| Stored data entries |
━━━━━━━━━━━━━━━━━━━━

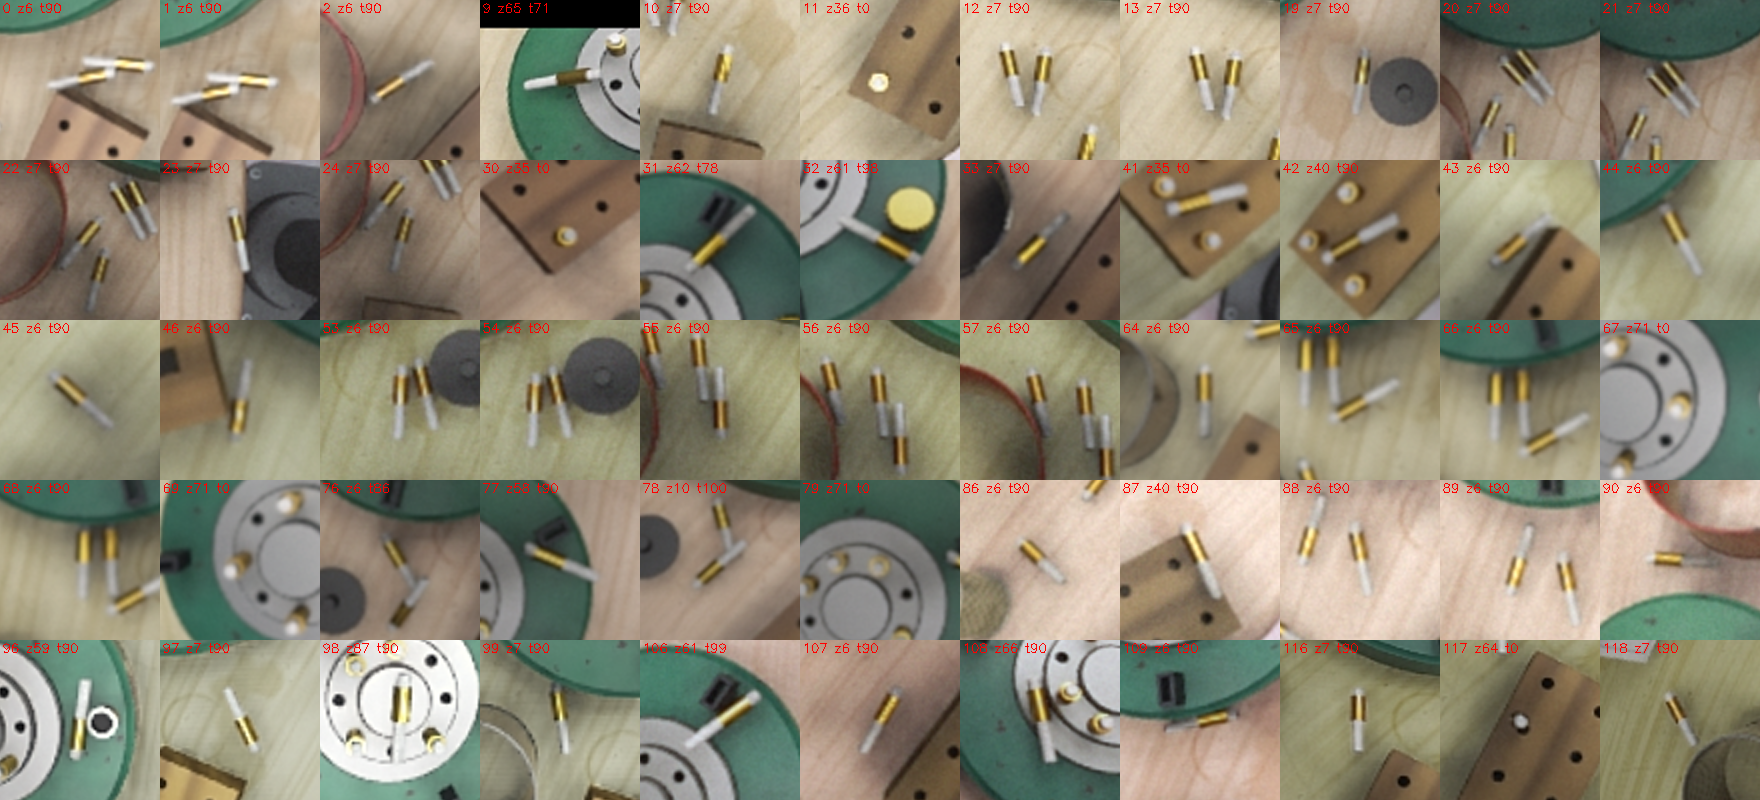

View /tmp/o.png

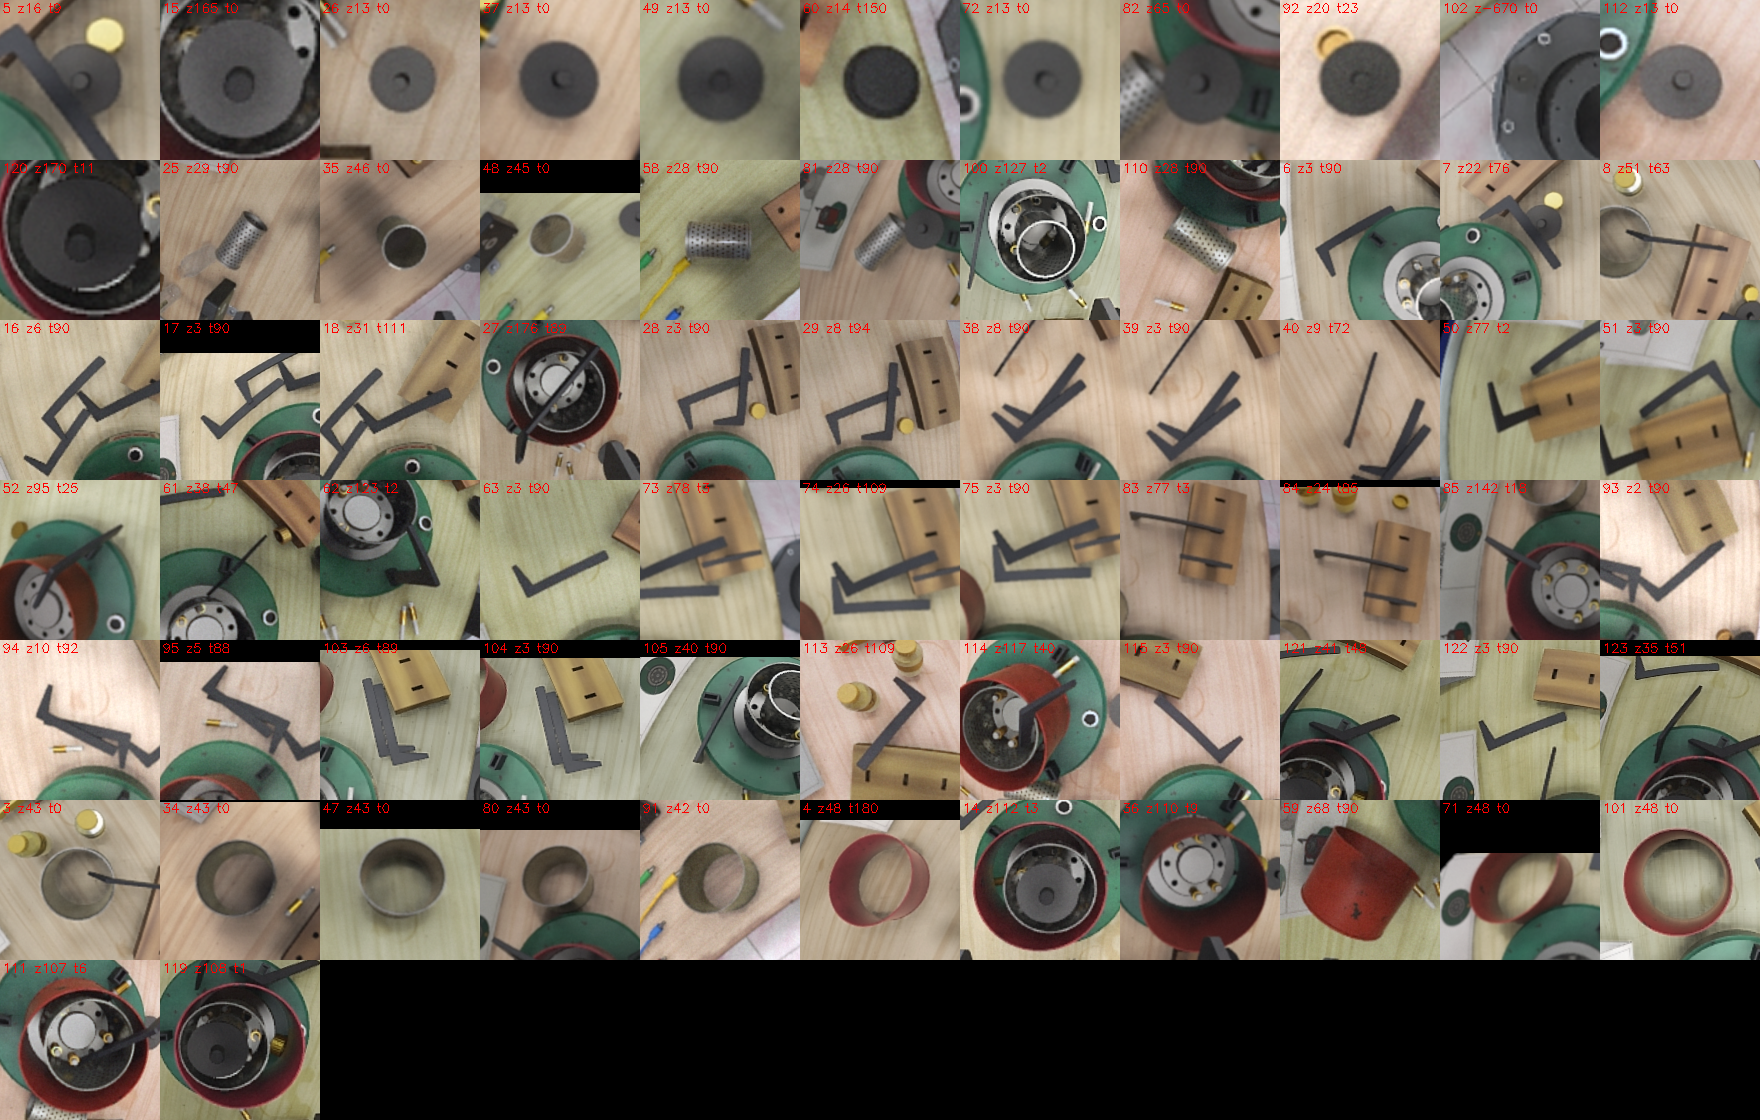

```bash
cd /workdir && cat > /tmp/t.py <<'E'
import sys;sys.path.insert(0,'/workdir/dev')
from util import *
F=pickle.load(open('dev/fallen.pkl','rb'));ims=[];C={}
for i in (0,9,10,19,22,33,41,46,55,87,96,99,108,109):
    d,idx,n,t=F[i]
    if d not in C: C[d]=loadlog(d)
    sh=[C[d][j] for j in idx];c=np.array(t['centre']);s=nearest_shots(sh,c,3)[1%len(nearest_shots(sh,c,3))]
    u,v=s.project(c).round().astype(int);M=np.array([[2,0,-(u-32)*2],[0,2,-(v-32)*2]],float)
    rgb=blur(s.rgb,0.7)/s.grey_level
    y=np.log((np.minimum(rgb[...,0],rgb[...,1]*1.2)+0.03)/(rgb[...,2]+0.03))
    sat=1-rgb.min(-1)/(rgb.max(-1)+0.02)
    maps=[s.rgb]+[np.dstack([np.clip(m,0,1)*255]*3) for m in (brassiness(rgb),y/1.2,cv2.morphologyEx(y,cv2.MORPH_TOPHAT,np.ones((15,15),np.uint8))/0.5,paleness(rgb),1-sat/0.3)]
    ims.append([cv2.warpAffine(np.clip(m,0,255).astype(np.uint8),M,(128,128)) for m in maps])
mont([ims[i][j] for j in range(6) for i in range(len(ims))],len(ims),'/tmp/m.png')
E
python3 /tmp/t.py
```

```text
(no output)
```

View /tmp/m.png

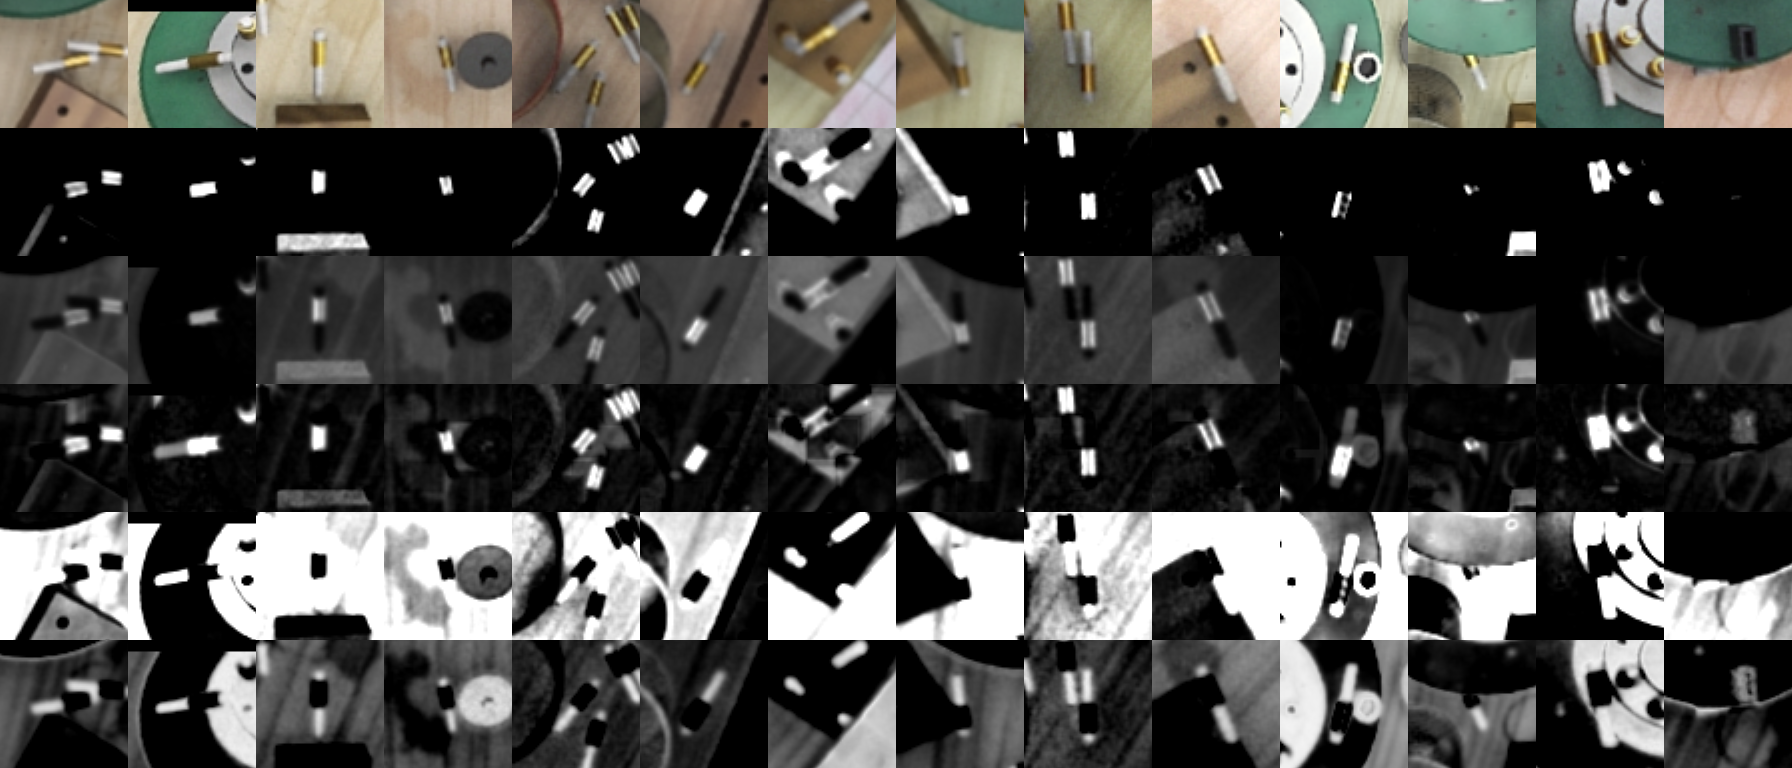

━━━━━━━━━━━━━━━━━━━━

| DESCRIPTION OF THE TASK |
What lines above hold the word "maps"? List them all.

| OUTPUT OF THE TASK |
    maps=[s.rgb]+[np.dstack([np.clip(m,0,1)*255]*3) for m in (brassiness(rgb),y/1.2,cv2.morphologyEx(y,cv2.MORPH_TOPHAT,np.ones((15,15),np.uint8))/0.5,paleness(rgb),1-sat/0.3)]
    ims.append([cv2.warpAffine(np.clip(m,0,255).astype(np.uint8),M,(128,128)) for m in maps])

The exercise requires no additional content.